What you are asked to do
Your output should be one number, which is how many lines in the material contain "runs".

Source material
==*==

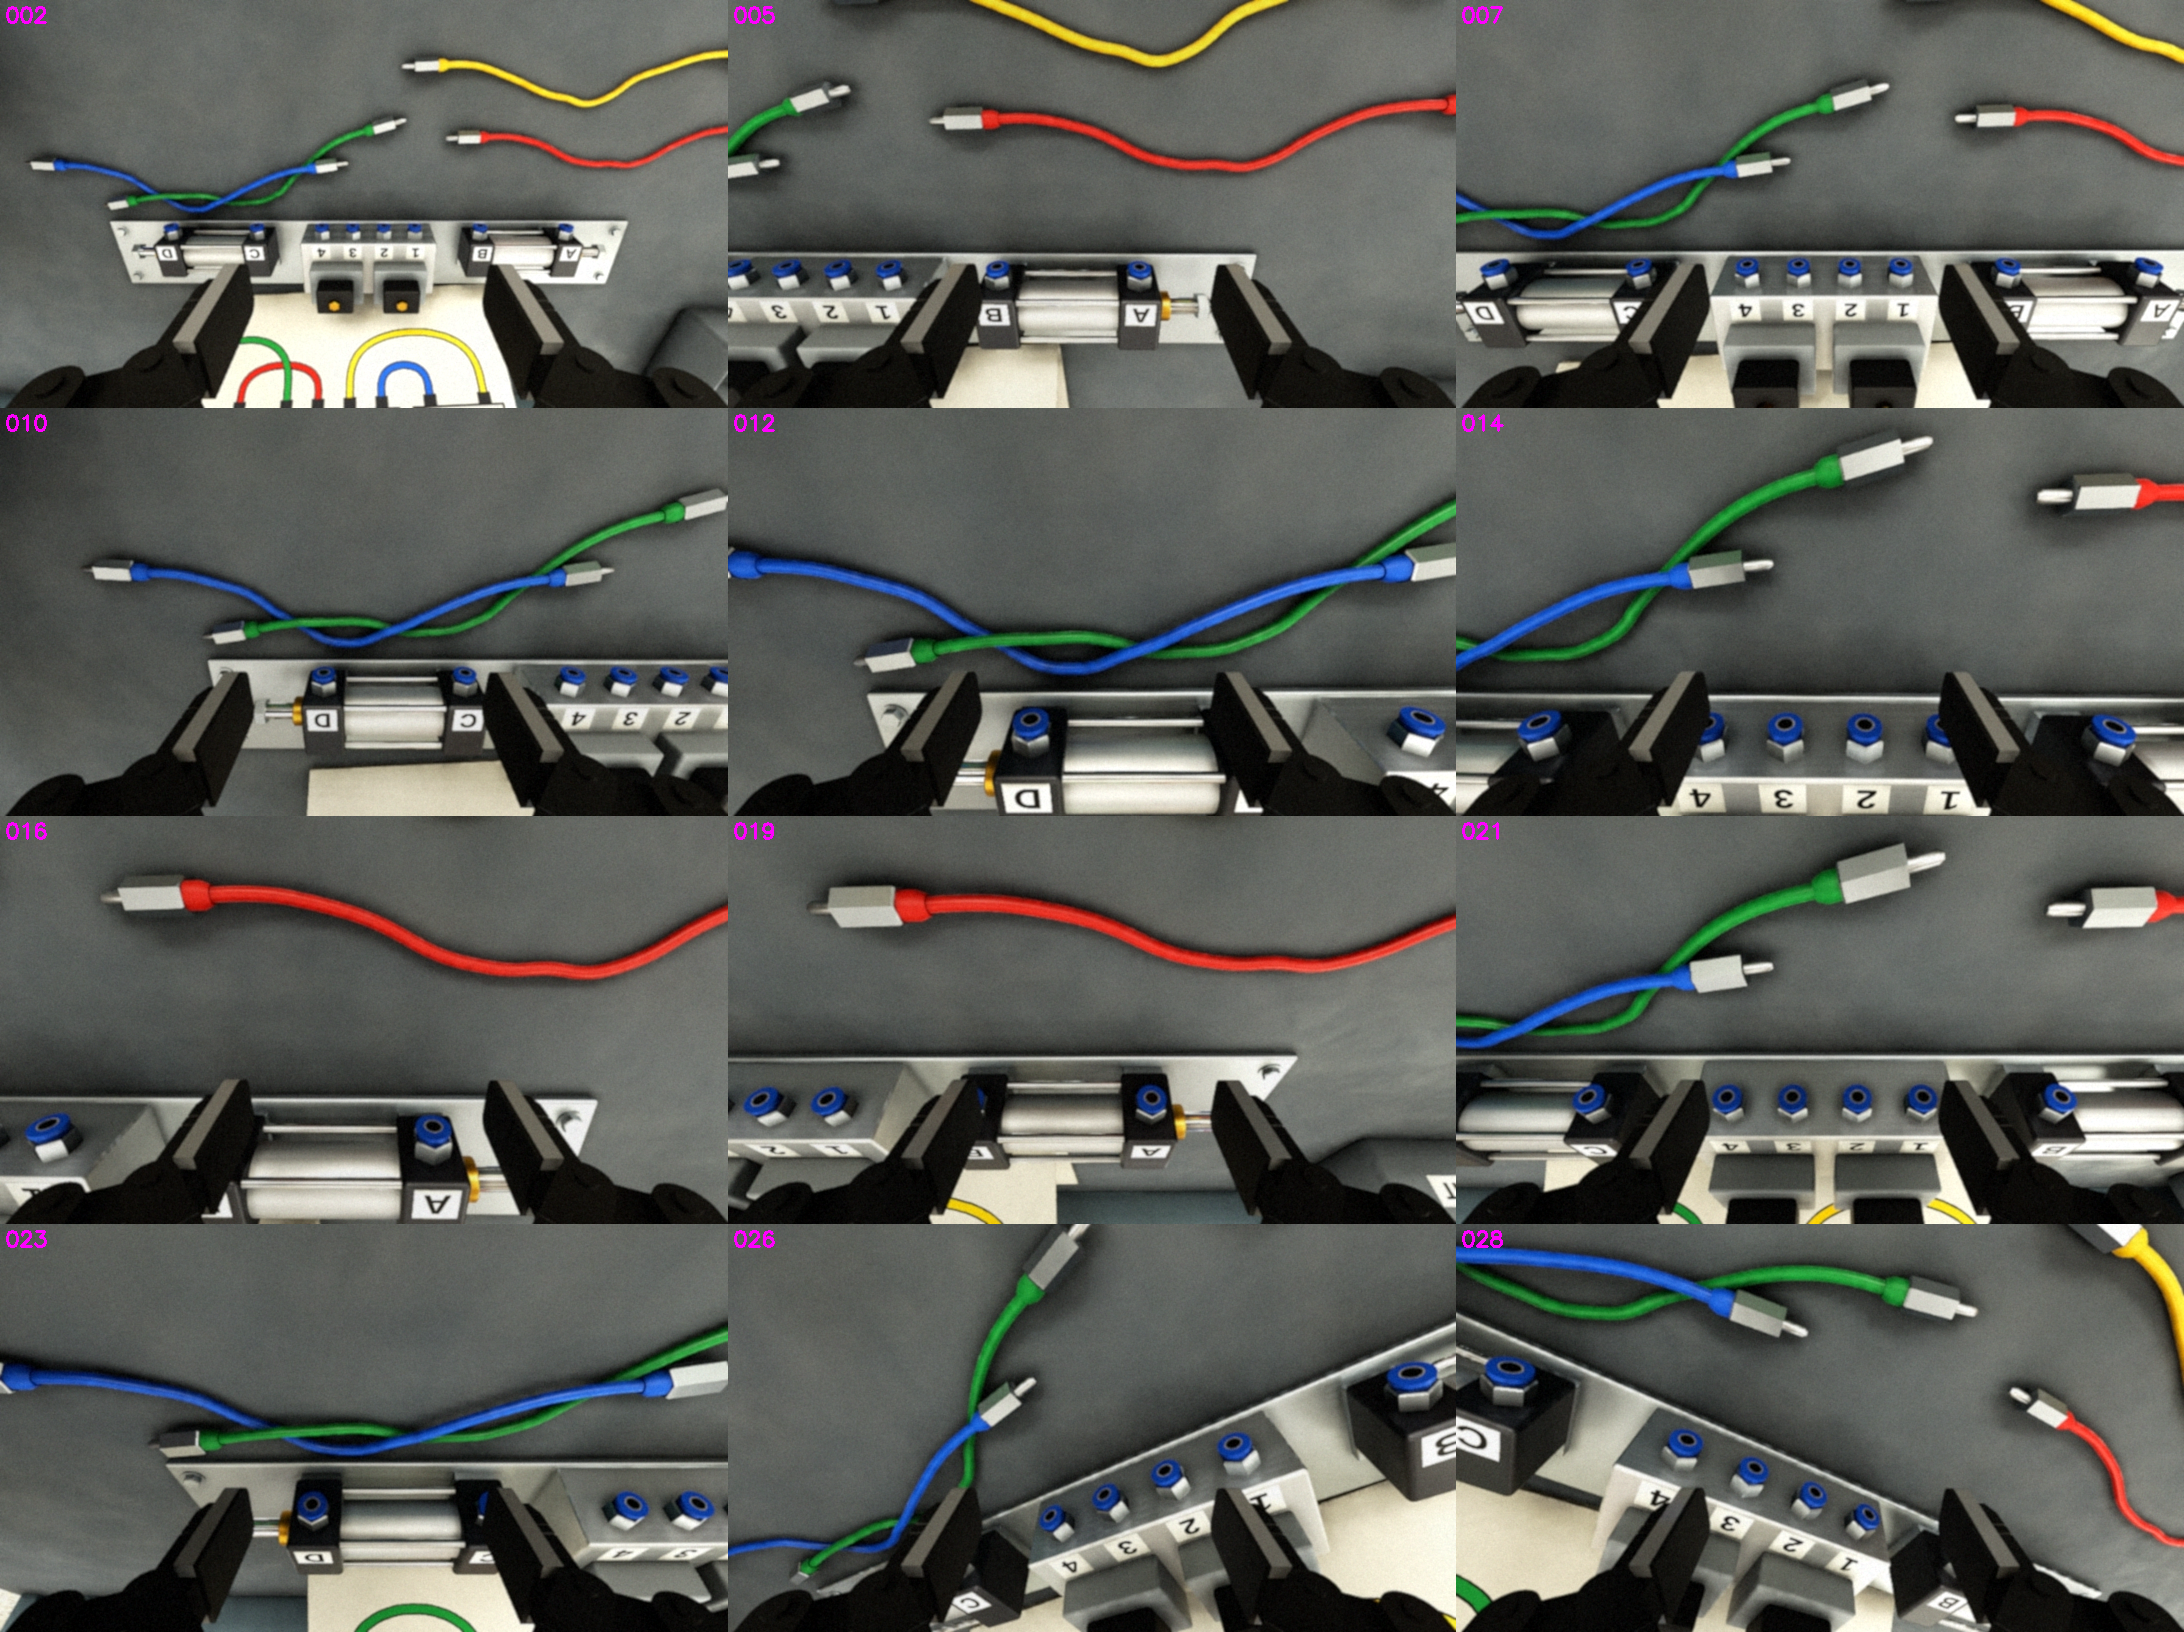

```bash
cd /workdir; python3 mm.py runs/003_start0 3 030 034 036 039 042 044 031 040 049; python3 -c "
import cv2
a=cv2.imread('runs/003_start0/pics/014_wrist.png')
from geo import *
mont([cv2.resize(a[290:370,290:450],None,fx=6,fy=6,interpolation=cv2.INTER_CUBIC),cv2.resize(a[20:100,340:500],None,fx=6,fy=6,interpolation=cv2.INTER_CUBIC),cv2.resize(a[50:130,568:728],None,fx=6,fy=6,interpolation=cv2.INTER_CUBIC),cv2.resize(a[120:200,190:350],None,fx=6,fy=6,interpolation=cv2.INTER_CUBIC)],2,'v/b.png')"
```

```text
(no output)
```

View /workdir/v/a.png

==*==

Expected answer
2